When the crisis struck in late 2008 it was universally compared to the Wall St crash of 1929 that triggered the Great Depression. The Depression deepened over the ensuing three years, reaching its nadir in 1932-33, and thereafter economies slowly recovered.
History has it that the recovery came when governments adopted the suggestion of a British economist, John Maynard Keynes, and stopped worrying about balancing their budgets for the time being. In the United States this is dated from the inauguration of Franklin Roosevelt in 1933 and in this country, the election of the first Labour Government in 1935.
So this time governments wasted no time. When a string of Wall St investment banks collapsed in 2008 and the worldwide financial system went into shock, governments and their central banks flooded their economies with instant money to keep banks afloat and maintain activity.
To that extent they succeeded. A year or so later they congratulated themselves on escaping with nothing worse than a mild recession. Then came the hard part: when and how do you take the patient off life support?
Despite the huge stimulants injected into the US and European economies, oracles such as the Economist continue to urge more. Meanwhile, bond markets are suffering severe doubts about the solvency of several countries in Europe carrying large budget deficits or other liabilities in a shared currency.
The euro represents no single sovereign country and acts as a fixed exchange rate between economies with quite different governments and electorates.
Much of Europe is said to be back in recession this year, which is the main reason the oracles cite for their dim outlook on 2012. But I suspect there is a deeper uncertainty at work.
The trouble with artificial life support for modern economies is that business knows it is on it. It knows it cannot last, and that sooner or later public accounts will have to be repaid and interest rates rise, lest inflation return.
The stimulus is unreliable. Business confidence, I suspect, is waiting for reality to return.
Budget deficits are a collective debt that is much more obvious to people than the excessive household borrowing that supposedly occurred before property prices crashed in 2007. Personally I knew nobody who was wildly overspending their income. Did you?

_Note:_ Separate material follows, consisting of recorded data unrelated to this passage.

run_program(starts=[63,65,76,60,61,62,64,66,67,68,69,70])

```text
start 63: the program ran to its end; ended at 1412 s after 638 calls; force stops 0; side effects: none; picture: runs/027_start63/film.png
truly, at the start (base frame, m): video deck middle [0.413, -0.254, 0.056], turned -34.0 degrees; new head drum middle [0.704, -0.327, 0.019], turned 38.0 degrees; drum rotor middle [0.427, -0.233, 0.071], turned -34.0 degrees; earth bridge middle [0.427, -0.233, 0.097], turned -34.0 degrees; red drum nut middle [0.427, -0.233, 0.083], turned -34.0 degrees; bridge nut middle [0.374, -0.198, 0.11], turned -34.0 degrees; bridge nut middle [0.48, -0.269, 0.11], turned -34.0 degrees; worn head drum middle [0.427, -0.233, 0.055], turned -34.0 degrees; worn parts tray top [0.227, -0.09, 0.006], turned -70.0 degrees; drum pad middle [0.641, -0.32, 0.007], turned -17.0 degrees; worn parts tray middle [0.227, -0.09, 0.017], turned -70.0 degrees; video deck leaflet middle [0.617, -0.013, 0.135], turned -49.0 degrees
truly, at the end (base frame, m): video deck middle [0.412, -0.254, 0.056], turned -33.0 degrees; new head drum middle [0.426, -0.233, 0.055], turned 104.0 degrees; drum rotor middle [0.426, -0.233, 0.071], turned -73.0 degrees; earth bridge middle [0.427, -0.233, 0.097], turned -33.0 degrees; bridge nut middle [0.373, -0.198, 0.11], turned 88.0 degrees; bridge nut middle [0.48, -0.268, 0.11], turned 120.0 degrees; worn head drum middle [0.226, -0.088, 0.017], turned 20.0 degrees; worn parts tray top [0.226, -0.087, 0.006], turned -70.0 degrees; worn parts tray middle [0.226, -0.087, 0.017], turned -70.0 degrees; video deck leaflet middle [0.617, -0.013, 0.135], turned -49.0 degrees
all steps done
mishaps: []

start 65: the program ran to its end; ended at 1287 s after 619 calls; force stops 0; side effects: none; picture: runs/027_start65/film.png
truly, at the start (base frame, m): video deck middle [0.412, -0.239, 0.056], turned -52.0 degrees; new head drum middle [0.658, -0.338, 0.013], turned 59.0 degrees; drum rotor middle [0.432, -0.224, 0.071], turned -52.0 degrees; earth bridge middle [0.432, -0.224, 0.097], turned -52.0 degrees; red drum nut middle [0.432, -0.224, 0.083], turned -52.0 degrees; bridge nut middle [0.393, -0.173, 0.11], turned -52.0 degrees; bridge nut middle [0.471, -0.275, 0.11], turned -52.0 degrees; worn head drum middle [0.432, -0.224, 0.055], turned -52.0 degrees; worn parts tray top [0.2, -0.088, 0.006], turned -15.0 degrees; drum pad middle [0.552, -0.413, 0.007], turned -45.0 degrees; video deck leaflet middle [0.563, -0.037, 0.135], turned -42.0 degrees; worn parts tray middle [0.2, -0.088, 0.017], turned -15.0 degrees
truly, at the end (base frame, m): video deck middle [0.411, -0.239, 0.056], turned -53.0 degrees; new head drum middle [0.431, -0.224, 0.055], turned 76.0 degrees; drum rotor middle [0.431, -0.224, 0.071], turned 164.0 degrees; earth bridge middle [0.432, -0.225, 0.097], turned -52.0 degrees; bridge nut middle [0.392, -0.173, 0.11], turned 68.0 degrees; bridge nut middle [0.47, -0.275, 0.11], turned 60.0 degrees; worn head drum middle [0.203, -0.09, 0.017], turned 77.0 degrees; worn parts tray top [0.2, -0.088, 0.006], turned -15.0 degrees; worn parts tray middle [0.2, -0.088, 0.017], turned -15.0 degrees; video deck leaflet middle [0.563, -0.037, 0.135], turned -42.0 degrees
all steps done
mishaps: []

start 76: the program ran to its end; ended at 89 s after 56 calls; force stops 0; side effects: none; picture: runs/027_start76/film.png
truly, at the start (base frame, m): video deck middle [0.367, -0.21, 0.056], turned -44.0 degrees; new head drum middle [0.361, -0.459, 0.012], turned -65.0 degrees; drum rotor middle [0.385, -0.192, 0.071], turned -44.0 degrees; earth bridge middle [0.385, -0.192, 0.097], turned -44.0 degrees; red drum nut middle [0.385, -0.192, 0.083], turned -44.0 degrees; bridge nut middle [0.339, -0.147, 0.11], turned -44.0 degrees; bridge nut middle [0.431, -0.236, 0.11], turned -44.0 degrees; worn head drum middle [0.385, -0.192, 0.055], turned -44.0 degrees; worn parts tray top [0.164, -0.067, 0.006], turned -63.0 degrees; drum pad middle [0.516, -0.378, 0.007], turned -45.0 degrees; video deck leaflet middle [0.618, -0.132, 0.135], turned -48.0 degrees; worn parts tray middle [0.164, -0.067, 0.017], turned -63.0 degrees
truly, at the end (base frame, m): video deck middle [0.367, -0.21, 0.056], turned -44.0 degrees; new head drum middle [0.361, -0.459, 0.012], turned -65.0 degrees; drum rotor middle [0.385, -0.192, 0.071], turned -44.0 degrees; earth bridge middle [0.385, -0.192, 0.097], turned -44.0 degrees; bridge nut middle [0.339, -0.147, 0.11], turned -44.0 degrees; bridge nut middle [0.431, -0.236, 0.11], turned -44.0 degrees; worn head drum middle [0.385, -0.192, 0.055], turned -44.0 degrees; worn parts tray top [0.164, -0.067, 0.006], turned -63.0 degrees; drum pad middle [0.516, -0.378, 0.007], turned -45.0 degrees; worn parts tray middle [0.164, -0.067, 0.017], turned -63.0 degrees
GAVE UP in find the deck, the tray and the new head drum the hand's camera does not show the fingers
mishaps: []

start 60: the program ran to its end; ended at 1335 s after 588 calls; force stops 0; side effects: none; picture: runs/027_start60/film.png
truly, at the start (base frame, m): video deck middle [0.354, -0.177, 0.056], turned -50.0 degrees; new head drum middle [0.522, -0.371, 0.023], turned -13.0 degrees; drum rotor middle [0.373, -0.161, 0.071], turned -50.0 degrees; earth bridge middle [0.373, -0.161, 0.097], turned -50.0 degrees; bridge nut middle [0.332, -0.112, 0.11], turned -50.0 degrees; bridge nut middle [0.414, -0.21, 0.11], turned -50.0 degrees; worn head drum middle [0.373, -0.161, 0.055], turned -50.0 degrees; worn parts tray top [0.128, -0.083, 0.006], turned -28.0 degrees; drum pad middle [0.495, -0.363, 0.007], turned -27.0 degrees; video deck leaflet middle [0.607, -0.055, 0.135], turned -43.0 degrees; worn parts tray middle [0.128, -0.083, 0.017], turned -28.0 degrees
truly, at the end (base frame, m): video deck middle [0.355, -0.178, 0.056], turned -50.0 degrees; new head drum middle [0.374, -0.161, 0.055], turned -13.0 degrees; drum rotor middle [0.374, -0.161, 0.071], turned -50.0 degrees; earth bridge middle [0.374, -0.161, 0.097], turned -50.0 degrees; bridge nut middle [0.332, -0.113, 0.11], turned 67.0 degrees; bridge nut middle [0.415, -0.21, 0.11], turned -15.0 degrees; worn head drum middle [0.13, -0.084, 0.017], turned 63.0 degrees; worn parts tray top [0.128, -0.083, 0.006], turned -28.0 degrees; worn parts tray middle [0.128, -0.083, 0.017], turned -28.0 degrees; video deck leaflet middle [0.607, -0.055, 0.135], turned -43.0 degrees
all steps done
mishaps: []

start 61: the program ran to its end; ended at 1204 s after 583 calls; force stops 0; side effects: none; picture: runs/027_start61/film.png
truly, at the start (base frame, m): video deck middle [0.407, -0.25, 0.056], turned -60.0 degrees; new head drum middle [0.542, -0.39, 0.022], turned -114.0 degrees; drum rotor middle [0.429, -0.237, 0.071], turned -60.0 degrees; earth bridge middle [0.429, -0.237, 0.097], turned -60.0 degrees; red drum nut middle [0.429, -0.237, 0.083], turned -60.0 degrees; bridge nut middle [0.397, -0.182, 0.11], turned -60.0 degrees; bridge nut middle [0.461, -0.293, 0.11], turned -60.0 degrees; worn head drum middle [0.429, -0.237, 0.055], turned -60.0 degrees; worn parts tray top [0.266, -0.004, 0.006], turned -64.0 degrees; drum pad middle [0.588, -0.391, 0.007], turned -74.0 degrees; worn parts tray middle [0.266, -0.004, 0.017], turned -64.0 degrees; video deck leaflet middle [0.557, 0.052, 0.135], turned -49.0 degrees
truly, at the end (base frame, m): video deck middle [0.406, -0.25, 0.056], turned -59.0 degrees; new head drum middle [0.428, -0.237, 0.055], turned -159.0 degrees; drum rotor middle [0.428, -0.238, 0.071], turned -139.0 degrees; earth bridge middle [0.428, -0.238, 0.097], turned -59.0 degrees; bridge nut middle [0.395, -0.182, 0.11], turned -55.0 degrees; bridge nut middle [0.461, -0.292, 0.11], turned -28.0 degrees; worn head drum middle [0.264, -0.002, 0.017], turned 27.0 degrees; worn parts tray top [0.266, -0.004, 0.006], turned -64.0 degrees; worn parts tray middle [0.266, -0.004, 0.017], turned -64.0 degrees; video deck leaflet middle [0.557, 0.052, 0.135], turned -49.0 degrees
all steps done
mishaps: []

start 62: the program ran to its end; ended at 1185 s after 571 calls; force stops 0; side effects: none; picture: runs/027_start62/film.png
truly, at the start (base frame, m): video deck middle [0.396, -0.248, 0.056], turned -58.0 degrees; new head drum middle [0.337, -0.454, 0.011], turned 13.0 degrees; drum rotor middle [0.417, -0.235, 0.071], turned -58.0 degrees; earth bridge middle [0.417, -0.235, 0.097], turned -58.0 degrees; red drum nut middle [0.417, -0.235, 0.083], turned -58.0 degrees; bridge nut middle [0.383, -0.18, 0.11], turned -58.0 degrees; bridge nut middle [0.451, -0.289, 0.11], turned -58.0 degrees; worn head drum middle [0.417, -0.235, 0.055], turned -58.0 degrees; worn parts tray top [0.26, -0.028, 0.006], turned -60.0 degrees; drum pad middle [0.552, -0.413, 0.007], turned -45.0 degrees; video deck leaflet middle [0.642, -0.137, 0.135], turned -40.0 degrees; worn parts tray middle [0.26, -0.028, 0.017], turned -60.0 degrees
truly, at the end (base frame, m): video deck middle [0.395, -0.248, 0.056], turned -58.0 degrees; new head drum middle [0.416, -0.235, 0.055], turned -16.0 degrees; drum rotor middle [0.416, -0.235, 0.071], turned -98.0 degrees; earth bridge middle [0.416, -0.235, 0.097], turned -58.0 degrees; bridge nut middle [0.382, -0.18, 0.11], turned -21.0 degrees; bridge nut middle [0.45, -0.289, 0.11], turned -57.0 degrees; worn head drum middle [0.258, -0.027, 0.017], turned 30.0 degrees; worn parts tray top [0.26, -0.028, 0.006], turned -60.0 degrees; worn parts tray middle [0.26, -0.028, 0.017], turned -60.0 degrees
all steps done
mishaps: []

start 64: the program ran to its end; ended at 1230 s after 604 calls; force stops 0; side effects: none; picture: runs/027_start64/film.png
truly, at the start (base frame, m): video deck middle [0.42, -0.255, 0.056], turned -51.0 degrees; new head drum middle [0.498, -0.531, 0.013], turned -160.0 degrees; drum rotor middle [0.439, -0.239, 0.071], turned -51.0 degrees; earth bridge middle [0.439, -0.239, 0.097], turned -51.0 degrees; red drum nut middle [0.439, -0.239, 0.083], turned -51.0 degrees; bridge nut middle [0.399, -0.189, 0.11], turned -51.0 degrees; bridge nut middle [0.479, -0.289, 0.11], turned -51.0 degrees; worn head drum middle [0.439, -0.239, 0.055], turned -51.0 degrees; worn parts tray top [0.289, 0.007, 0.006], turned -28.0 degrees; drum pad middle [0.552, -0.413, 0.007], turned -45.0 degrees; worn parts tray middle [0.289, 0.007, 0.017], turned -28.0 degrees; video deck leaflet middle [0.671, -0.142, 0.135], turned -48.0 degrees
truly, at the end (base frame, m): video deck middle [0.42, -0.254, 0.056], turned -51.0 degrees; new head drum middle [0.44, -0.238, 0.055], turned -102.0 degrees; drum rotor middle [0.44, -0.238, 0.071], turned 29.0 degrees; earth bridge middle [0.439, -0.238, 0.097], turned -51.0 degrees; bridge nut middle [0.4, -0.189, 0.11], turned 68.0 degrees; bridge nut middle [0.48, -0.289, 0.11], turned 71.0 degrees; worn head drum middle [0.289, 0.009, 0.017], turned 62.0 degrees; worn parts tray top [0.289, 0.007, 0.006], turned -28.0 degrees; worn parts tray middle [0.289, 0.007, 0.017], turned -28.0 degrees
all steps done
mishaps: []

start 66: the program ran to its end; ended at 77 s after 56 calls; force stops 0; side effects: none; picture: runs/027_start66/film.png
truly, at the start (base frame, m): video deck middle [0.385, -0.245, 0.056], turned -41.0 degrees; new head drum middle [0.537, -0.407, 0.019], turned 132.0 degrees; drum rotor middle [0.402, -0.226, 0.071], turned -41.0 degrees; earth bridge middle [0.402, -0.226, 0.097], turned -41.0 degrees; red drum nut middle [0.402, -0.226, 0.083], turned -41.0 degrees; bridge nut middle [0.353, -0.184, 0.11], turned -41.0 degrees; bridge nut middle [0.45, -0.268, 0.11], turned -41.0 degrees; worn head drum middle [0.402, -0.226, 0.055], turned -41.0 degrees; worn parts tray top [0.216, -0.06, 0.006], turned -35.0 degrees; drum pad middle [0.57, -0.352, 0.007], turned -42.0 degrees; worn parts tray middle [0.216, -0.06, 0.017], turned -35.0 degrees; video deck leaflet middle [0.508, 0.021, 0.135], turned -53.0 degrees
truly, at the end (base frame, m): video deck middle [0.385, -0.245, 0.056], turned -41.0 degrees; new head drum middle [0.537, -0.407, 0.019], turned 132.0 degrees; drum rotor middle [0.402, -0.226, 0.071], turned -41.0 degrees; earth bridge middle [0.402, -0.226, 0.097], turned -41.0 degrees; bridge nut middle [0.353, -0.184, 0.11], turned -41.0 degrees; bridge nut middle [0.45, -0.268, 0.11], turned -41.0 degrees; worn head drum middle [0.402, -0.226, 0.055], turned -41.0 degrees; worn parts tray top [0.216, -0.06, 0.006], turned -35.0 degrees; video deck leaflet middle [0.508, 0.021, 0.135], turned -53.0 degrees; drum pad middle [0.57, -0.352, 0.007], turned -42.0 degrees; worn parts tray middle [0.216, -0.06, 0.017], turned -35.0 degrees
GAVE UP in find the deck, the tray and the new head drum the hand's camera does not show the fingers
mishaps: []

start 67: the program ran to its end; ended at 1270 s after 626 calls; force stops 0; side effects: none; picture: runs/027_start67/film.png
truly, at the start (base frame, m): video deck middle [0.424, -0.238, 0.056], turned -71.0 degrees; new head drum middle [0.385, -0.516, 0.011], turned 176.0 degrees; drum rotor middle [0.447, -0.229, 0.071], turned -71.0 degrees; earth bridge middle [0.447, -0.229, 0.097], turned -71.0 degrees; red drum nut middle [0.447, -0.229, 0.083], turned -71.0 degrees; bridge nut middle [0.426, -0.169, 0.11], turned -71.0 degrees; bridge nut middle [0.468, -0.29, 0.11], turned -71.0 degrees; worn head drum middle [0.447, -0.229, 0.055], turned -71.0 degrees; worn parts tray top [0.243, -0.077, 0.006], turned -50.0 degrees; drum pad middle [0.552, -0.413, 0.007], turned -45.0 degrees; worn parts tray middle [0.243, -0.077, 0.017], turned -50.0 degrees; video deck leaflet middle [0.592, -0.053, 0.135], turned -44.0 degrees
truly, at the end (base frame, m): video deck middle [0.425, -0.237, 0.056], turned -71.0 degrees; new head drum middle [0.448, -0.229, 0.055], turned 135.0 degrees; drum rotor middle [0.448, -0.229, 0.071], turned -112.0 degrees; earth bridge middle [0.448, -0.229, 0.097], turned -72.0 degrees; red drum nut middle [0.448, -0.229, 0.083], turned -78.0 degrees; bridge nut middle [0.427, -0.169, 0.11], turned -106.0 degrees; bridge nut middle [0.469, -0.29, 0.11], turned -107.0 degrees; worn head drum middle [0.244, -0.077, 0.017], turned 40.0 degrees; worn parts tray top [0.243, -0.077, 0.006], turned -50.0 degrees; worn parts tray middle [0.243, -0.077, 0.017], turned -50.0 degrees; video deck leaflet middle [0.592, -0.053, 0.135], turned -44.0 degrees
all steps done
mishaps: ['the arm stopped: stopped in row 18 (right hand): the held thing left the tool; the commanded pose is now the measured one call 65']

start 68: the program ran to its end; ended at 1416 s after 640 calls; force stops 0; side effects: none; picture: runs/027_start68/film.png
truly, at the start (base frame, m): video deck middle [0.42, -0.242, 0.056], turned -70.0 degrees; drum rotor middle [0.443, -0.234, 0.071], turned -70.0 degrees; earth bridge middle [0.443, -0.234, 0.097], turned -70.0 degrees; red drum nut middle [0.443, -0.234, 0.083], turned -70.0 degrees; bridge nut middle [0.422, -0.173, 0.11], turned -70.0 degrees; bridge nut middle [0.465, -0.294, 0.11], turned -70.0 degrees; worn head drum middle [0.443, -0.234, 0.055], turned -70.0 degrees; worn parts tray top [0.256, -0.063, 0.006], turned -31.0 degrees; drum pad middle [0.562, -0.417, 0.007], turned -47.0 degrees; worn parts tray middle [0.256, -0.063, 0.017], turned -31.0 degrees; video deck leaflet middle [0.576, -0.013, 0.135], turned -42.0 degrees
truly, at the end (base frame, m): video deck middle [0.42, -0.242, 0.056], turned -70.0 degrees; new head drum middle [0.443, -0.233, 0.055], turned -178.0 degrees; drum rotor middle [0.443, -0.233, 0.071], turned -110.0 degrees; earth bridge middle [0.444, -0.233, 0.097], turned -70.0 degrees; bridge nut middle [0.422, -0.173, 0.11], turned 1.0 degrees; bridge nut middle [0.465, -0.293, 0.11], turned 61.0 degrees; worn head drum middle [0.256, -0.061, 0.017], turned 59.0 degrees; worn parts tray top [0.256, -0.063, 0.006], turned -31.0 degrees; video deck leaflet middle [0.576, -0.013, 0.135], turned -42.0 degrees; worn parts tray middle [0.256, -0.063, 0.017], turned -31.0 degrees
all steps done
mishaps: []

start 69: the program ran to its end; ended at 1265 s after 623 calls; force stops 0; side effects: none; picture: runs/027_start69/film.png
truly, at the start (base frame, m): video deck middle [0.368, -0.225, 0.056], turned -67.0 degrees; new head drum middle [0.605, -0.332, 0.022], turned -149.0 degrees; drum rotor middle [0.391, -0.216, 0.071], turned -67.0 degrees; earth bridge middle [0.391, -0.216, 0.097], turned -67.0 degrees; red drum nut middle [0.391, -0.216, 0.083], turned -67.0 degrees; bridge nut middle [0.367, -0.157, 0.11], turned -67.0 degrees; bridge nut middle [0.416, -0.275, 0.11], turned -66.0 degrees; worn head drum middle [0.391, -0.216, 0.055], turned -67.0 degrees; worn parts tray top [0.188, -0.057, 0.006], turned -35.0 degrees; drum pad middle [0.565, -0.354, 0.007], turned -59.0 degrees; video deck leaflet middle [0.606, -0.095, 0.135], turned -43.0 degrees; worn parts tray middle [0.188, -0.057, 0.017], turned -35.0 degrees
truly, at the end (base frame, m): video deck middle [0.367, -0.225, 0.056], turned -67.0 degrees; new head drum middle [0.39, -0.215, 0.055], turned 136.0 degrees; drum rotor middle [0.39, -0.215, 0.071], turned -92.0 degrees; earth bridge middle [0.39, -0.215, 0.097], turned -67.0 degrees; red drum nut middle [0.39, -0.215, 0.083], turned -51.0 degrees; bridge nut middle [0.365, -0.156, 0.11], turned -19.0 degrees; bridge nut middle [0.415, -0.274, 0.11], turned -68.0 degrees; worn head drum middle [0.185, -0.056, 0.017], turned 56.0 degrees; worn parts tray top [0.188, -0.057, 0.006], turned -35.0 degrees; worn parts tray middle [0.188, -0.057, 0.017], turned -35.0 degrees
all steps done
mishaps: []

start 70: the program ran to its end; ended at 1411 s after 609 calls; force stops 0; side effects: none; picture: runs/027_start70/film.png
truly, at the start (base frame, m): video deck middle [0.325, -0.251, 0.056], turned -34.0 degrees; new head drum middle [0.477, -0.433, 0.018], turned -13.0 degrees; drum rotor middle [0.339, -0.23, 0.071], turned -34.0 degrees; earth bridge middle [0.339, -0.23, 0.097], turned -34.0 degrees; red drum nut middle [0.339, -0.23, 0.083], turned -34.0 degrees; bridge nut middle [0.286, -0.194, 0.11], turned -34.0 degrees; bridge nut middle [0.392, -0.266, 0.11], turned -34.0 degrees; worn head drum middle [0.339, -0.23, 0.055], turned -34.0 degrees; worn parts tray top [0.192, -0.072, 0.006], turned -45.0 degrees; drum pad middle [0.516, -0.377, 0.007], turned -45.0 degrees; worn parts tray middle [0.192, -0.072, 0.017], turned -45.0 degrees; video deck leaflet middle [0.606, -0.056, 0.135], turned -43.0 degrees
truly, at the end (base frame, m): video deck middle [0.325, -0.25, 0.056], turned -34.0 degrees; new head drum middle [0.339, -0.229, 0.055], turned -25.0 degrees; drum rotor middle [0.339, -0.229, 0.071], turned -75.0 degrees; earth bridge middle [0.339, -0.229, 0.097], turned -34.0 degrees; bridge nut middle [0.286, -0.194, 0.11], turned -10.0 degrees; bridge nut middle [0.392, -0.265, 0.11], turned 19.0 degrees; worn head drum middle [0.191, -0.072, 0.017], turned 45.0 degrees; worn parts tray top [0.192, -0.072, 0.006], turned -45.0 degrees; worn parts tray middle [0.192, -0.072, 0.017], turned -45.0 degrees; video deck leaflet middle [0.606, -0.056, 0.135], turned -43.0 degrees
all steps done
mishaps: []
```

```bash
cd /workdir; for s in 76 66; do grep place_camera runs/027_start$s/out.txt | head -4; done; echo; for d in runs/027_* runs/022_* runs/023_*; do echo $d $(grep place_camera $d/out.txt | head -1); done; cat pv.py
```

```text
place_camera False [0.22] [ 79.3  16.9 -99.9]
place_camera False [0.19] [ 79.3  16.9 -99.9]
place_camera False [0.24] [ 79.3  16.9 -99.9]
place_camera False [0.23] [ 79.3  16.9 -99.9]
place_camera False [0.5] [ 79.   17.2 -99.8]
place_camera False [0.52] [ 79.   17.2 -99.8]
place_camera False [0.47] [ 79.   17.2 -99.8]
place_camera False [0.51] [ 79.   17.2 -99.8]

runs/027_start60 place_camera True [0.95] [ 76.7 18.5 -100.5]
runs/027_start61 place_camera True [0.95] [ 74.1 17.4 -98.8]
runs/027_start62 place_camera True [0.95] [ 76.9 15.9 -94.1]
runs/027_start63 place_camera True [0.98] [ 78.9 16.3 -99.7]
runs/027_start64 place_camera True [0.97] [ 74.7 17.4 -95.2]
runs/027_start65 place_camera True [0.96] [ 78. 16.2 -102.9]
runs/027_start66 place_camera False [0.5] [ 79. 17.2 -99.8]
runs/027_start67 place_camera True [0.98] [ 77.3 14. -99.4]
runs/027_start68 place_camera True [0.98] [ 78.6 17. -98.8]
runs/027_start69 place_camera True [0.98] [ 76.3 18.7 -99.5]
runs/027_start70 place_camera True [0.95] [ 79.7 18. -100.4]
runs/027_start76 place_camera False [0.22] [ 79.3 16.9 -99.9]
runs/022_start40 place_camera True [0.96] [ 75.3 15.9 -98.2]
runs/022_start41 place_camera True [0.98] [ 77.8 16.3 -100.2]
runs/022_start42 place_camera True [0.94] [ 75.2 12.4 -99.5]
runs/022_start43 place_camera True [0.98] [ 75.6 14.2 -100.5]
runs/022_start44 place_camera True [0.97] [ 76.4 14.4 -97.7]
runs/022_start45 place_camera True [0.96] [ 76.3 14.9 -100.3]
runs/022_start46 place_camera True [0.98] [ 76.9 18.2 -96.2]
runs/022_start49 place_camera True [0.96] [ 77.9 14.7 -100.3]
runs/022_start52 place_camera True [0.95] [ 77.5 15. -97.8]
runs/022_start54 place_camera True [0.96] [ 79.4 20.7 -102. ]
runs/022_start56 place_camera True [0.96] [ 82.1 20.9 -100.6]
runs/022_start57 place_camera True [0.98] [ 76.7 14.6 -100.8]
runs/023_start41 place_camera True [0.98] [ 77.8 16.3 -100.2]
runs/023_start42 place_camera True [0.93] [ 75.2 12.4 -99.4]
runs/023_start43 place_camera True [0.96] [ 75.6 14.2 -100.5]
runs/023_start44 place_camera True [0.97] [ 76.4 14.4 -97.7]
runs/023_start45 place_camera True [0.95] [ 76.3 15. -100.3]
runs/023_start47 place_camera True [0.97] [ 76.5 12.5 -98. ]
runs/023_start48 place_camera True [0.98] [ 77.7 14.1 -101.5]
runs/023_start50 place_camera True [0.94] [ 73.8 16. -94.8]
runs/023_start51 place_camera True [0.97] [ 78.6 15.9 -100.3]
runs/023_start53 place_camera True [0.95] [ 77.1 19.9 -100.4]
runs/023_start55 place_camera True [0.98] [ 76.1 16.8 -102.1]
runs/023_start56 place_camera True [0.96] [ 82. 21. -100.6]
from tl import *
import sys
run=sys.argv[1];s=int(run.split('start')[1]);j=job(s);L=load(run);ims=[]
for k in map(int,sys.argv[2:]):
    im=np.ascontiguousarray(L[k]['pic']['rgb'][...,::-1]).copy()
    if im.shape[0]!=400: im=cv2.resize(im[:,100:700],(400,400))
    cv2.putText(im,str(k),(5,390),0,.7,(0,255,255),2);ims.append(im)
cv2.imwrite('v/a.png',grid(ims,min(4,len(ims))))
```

I could believe people were borrowing too much to buy second houses but even that belief has not been supported by subsequent events. Anyone who over-borrowed for a quick capital gain would not have been able to keep the house on rental income alone for the past four years. We would have seen houses flood the market and prices collapse. Instead, we have seen the market dry up for the past four years and with few houses offered for sale, prices have held up.
Excessive private borrowing may have been merely an economic statistic but Government borrowing is not. People are well aware something is wrong. That common sense underlies movements as disparate as the 'tea party' in the US and mobs occupying Wall St and public places in many cities these past few months.
There is a sense that facts are not being faced, problems not solved, that financiers don't understand the system that has richly rewarded them and that we have all got off lightly so far.
We live in fear of a "double dip". I wonder if the 1930s were like this. Harrap's 20th Century Almanac records that after a few years of his "New Deal" President Roosevelt decided to balance the US budget again.
By 1937 the US was sliding back into deep recession. That was eight years after the crash - 2016 in today's terms. The Almanac says the real cure of the Great Depression was the spending required for World War II.
It may be that Keynes' antidote to depression merely delays the inevitable.
I suspect that is how it seems to business decision makers who are sitting tight, distrusting recovery, reading the experts and waiting for a green light.